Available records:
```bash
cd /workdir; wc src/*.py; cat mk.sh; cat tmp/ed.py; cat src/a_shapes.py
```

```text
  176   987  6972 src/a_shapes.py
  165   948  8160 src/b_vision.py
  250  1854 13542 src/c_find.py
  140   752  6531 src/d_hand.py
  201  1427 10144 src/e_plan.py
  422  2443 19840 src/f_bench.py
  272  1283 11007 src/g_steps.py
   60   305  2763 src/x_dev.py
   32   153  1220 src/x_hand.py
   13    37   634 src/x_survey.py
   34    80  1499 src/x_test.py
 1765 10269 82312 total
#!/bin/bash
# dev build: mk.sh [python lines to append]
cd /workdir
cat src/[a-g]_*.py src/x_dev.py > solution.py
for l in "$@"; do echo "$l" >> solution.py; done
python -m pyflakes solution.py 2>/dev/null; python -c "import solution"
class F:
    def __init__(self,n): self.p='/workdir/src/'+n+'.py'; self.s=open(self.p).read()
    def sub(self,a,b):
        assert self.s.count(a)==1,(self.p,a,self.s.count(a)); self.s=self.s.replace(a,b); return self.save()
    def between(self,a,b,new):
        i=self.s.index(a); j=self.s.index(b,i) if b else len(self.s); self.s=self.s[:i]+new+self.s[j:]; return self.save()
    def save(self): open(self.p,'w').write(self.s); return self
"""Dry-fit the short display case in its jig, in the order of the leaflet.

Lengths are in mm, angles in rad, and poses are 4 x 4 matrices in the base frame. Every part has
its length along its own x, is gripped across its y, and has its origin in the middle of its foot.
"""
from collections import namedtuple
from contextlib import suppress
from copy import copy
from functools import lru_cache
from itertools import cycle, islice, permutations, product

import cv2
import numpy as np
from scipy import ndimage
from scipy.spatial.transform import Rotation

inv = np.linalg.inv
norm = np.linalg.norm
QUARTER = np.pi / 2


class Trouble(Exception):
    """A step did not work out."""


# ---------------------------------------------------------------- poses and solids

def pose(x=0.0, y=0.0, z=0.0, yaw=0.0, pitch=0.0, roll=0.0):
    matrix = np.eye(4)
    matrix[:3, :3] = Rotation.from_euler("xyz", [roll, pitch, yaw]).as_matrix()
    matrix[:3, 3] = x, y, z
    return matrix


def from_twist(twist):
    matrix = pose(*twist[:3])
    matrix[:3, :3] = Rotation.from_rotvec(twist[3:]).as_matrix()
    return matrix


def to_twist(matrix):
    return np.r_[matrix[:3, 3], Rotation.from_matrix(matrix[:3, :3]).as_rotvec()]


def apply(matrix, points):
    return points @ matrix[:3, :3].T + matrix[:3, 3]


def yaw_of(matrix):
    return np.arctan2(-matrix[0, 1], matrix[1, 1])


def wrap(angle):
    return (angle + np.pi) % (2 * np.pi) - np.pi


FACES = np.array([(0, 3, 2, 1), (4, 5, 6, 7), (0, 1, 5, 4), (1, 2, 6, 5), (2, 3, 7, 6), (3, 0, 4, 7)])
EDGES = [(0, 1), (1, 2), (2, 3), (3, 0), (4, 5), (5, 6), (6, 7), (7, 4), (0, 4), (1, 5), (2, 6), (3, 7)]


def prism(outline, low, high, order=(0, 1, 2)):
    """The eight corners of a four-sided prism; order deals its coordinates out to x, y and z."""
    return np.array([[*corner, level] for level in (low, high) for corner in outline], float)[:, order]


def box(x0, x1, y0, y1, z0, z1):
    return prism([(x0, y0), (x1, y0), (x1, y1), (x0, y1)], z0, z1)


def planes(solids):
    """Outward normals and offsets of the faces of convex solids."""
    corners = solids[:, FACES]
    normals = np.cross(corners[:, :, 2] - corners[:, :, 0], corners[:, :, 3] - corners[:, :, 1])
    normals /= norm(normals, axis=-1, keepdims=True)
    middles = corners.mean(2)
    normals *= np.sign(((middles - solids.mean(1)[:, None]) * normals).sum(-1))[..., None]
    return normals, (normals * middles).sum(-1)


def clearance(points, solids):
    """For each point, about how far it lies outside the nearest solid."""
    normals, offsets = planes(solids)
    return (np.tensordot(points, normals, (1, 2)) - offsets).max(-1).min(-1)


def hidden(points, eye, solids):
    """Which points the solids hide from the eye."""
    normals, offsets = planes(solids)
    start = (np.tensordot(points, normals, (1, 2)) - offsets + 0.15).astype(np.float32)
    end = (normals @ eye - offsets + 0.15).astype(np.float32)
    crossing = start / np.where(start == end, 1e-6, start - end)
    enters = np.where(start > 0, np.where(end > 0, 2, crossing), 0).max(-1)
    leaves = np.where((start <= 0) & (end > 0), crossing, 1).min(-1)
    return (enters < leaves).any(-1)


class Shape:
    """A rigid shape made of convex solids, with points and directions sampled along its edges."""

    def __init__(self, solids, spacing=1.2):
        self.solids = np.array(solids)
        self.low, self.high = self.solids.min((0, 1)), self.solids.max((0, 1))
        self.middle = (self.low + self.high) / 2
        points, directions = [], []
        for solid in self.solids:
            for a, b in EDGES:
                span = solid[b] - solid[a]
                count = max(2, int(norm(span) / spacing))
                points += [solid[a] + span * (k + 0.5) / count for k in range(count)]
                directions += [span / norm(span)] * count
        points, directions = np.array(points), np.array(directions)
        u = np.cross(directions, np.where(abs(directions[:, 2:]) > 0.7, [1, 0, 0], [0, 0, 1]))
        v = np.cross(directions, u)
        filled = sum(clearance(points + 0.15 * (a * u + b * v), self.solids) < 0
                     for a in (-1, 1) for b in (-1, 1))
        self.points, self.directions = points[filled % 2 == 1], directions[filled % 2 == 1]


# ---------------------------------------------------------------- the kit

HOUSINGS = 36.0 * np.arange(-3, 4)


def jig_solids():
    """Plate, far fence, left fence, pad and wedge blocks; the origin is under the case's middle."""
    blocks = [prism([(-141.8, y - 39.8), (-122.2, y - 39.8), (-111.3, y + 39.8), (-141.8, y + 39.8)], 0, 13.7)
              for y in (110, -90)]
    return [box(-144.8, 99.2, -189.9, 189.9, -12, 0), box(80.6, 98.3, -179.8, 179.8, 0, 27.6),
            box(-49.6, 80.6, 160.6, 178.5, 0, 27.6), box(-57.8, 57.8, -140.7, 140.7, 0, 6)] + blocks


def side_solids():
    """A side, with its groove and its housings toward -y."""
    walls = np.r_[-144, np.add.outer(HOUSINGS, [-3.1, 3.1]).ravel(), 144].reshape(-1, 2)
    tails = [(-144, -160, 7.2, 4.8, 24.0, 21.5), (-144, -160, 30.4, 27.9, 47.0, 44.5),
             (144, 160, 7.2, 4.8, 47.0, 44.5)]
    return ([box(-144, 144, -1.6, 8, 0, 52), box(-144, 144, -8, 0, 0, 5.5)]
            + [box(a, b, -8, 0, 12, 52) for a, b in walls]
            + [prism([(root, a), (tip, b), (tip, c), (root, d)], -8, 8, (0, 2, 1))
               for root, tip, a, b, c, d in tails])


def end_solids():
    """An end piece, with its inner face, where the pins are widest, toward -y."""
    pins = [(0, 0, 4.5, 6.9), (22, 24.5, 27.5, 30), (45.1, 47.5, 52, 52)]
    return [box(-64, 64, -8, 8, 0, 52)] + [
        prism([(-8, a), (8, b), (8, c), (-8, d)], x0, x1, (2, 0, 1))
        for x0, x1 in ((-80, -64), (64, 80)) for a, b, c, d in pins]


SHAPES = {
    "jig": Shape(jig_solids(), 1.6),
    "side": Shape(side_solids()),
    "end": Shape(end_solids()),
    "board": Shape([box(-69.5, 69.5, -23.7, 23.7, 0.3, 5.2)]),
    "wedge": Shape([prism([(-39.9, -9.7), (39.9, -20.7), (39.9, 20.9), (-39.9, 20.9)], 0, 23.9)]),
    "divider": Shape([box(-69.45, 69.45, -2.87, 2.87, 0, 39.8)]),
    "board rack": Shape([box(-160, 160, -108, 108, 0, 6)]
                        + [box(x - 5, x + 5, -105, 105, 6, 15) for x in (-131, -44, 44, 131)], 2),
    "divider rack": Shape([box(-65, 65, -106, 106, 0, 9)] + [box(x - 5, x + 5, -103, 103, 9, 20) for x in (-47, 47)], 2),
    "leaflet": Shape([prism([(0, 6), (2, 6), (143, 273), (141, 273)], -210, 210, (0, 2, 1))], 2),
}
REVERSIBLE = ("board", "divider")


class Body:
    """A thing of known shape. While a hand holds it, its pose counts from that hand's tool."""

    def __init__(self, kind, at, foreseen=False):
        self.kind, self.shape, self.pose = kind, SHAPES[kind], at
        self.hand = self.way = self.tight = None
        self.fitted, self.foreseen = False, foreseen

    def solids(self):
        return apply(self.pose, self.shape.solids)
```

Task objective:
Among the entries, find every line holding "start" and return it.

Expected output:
    start = (np.tensordot(points, normals, (1, 2)) - offsets + 0.15).astype(np.float32)
    crossing = start / np.where(start == end, 1e-6, start - end)
    enters = np.where(start > 0, np.where(end > 0, 2, crossing), 0).max(-1)
    leaves = np.where((start <= 0) & (end > 0), crossing, 1).min(-1)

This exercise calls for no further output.